1982: The group is hungry for more success now, and Reliance begins backward integration. Elder son Mukesh is entrusted with the task and begins by overseeing the first phase of a polyester filament yarn in Patalganga, Maharashtra. Younger son Anil joins the business in 1983.
1985: Reliance Industries' assets cross the Rs 1,000 crore mark, and three years later, its sales hit the mark at Rs 1,788 crore.
1993: In a first, Reliance taps the overseas capital markets for funds through a global depositary issue of Reliance Petroleum.
1996: Reliance becomes the first private sector company to be rated by international credit rating agencies. S&P rates BB+, stable outlook, constrained by the Sovereign Ceiling. Moody's rated Baa3, investment grade. Net profit crosses Rs 1,000 crore (Rs 1,065 crore or $338 million).
2001: Reliance Industries and Reliance Petroleum become India's largest companies.
2002: Dhirubhai Ambani passes away on July 6 after a stroke.
2002: Reliance announces India's biggest gas discovery -- at the Krishna-Godavari basin -- in nearly three decades and one of the largest gas discoveries in the world during 2002. The in-place volume of natural gas is in excess of 7 trillion cubic feet, equivalent to about 1.2 billion barrels of crude oil.
2004: In November 2004, Mukesh Ambani, in an interview, admitted to having differences with his brother Anil over 'ownership issues'. He also said that the differences "are in the private domain". He said it would not have a bearing on the business, adding that Reliance is one of the strongest professionally-managed companies.
2005: After a bitter public feud between the brothers over the control of the Reliance empire, mother Kokilaben intervenes to broker a deal splitting the business into two.
2006: The split is formalized. Mukesh gets Reliance Industries and IPCL. Younger brother Anil gets telecom, power, entertainment and financial services. The Anil Dhirubhai Ambani Group includes Reliance Communications, Reliance Infrastructure, Reliance Capital, Reliance Natural Resources and Reliance Power. That very year, Reliance Industries becomes India's first private sector enterprise to cross $2 billion profit mark.
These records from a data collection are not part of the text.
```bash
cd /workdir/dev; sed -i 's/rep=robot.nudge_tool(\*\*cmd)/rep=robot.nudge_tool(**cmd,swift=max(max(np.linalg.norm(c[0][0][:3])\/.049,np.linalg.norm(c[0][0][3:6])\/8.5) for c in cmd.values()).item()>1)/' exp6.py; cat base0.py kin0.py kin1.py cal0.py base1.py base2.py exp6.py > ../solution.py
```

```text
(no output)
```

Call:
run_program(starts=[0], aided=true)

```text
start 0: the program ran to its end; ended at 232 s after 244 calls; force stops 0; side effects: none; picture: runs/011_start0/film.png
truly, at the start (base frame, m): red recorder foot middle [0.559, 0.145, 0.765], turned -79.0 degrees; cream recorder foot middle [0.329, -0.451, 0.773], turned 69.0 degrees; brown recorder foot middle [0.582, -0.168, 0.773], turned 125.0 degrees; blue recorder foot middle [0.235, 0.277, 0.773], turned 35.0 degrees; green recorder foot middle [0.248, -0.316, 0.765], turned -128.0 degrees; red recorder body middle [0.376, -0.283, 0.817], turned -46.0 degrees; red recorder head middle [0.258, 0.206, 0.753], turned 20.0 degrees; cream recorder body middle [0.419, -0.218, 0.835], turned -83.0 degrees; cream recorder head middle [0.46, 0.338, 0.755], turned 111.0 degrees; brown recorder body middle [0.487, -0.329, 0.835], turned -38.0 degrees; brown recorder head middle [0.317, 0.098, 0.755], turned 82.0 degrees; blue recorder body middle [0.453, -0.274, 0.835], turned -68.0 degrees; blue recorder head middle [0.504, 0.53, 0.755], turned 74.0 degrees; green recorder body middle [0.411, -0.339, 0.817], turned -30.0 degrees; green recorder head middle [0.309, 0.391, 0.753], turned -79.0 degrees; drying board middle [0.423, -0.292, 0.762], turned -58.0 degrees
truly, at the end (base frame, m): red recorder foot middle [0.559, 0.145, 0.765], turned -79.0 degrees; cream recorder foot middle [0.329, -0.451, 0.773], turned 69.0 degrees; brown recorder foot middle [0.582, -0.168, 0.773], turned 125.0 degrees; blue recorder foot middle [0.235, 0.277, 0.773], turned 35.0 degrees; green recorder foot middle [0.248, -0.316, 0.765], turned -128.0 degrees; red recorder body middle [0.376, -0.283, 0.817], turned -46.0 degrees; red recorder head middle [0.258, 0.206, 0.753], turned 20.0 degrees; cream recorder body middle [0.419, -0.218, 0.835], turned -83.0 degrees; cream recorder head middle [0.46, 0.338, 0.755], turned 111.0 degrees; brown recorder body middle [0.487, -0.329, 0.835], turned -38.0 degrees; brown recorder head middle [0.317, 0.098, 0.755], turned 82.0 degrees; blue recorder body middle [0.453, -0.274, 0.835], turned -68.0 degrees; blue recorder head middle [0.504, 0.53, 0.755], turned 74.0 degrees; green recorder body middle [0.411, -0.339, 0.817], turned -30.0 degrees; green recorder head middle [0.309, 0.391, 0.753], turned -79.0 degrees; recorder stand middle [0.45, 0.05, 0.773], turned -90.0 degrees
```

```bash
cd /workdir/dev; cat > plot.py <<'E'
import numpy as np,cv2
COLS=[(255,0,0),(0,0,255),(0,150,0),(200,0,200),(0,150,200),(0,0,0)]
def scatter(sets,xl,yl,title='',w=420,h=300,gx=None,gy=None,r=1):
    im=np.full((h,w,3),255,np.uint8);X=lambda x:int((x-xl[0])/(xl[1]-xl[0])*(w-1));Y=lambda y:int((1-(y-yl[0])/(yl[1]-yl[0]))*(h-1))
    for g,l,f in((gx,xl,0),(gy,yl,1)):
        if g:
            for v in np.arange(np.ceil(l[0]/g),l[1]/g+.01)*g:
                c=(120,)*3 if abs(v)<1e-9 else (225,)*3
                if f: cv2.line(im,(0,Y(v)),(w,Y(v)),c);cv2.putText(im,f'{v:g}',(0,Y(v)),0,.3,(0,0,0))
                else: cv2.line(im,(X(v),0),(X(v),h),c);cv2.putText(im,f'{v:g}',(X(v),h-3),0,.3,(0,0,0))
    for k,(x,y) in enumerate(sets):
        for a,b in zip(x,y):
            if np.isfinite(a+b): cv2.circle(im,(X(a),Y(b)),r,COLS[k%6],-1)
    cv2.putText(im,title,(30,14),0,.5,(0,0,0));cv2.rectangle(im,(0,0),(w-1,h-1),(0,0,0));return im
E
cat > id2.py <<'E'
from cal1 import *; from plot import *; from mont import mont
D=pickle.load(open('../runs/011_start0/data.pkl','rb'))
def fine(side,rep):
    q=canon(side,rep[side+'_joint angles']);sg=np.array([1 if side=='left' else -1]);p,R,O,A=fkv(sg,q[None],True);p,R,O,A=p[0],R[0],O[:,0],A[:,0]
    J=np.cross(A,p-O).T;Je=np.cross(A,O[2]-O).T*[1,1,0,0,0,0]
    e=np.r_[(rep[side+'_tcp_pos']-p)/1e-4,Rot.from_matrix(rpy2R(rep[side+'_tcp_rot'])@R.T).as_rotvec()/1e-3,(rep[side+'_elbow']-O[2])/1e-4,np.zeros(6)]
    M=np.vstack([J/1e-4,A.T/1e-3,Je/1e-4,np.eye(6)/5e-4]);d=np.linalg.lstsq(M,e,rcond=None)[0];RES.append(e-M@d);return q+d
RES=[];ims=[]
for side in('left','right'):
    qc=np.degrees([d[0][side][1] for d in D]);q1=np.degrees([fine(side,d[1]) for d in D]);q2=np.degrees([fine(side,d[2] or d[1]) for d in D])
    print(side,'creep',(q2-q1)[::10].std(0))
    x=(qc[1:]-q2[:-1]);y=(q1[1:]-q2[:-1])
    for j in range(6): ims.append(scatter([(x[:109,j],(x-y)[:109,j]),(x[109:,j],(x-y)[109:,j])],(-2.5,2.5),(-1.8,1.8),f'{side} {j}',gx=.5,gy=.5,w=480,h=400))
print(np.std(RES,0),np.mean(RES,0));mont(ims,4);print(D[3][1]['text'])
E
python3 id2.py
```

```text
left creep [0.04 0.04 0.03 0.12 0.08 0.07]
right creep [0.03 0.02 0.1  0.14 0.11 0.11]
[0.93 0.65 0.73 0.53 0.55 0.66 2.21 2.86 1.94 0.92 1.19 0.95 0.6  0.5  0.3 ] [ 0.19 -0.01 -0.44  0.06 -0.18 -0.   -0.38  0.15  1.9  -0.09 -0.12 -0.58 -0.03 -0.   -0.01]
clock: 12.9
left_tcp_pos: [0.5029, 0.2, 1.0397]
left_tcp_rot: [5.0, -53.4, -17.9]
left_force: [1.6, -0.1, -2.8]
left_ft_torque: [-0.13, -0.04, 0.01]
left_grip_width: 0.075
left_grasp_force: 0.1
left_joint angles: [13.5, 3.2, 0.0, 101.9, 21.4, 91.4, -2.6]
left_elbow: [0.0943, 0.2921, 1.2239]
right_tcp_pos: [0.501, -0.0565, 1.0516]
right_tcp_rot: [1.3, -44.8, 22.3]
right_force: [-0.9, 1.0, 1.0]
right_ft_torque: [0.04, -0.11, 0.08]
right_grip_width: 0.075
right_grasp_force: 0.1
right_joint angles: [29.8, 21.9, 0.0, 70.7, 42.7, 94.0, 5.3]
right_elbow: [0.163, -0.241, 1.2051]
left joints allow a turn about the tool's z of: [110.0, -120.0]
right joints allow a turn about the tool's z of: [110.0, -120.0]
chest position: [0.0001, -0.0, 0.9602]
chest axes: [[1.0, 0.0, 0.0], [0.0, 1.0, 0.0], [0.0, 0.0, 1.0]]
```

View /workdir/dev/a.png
It forays into the retail sector.
2010: Reliance and BP announce a partnership in the oil and gas business. BP takes a 30 per cent stake in 23 oil and gas production sharing contracts that Reliance operates in India, including the KG-D6 block, and the formation of a joint venture (50:50) for sourcing and marketing gas in India.
2011: Revenue crosses Rs 2,50,000 crore mark (Rs. 2,58,651 crore, US$ 58.0 billion) and net profit crosses Rs 20,000 crore mark (Rs 20,286 crore, US$ 4.5 billion).